Il tedesco, cresciuto e fino a poco tempo fa residente proprio nel Comune sede della manifestazione, si è reso protagonista di un'ottima prima manche sul trampolino HS 145, che l'ha proiettato alle spalle di Kamil Stoch (Polonia). Poi, nella seconda serie di salti, il padrone di casa ha estratto il coniglio dal cilindro, superando di quattro punti Marius Lindvik (Norvegia), mentre Stoch non è riuscito ad andare oltre la terza piazza.
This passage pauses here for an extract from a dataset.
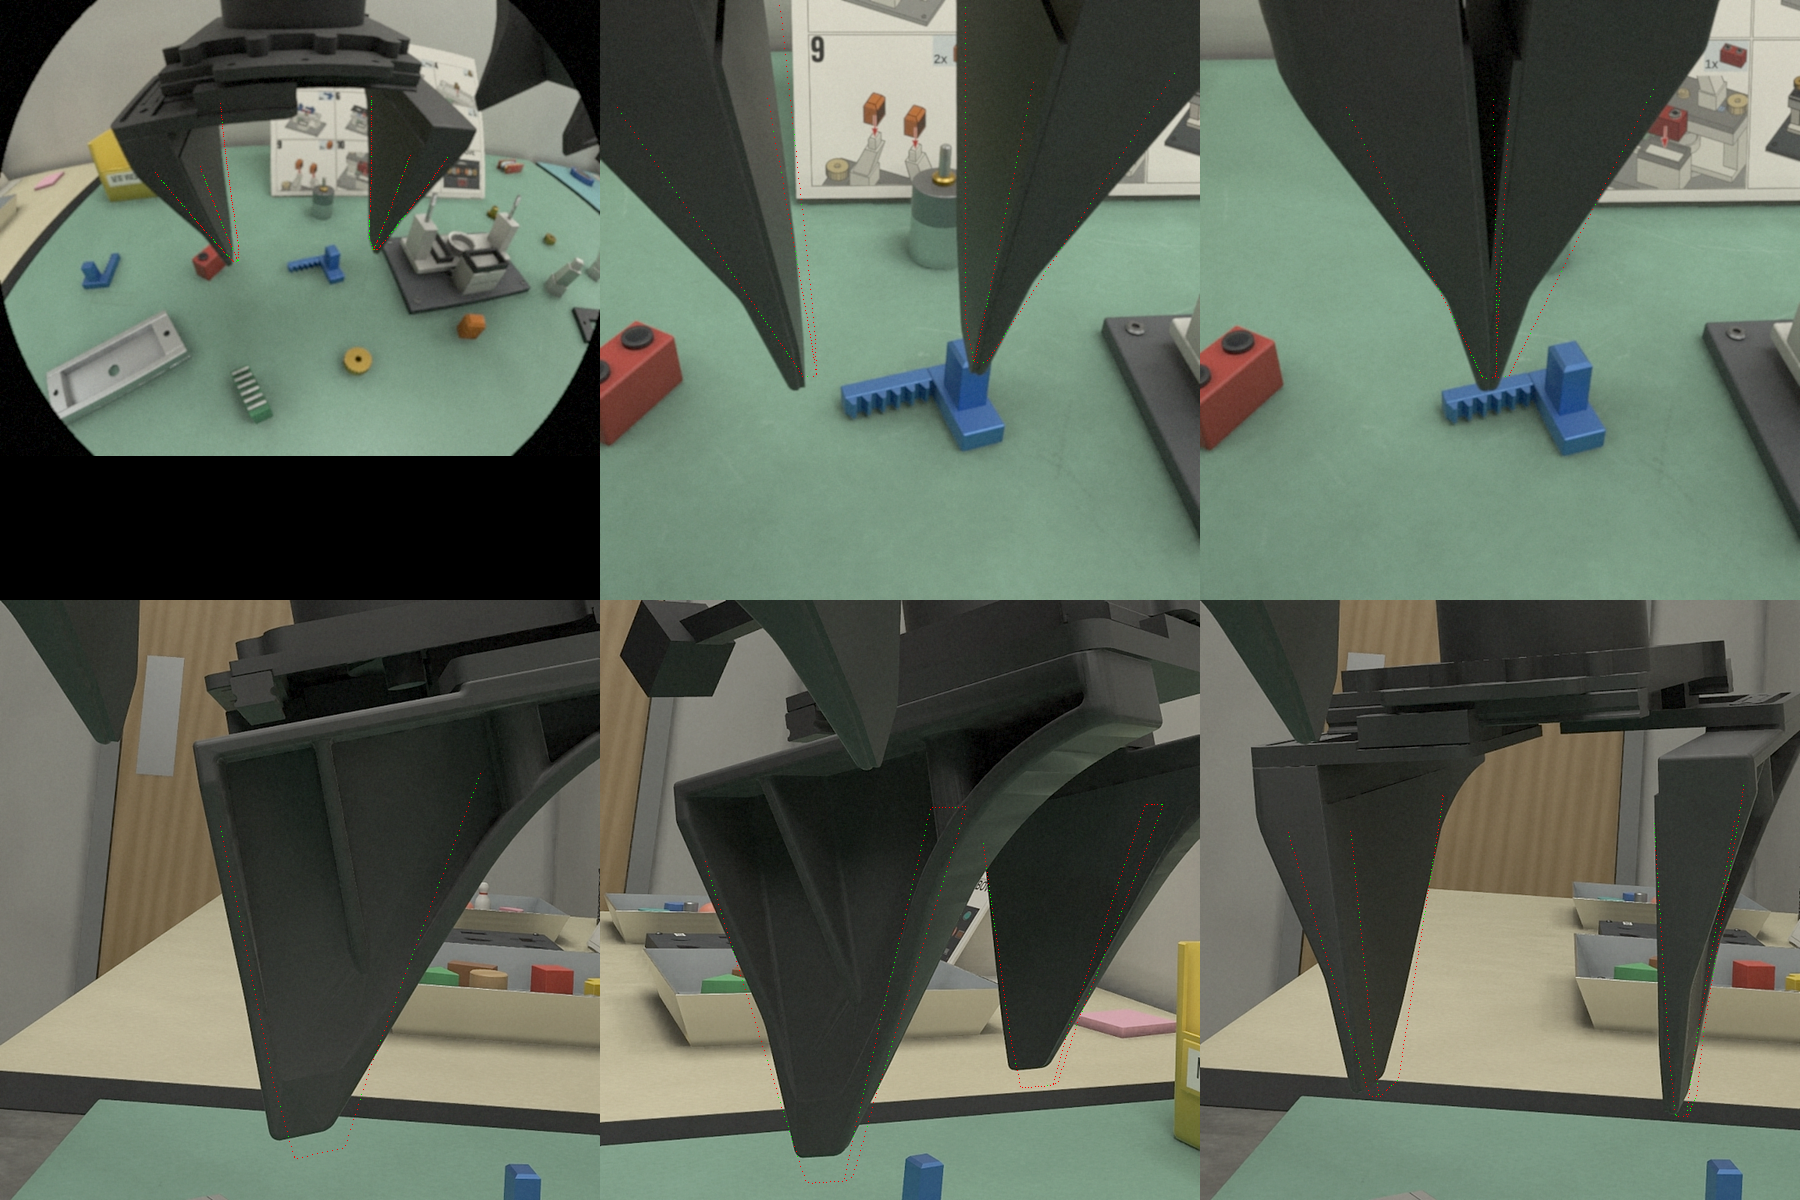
Ai piedi del podio troviamo l'austriaco Stefan Kraft (-1.1 punti da Stoch), capace di superare il tedesco Karl Geiger e il norvegese Johann Andre Forfang.

Chiudono la top ten Gregor Schlierenzauer (Austria), Peter Prevc (Slovenia), Ryoyu Kobayashi (Giappone, abile a rimontare cinque posizioni dopo il 14° posto a metà della competizione) e Anze Semenic (Slovenia).

Nessun italiano al via. Squalificato nel corso della prima parte di gara Daniel Huber (Austria) per irregolarità rilevate dalla giuria nella tuta.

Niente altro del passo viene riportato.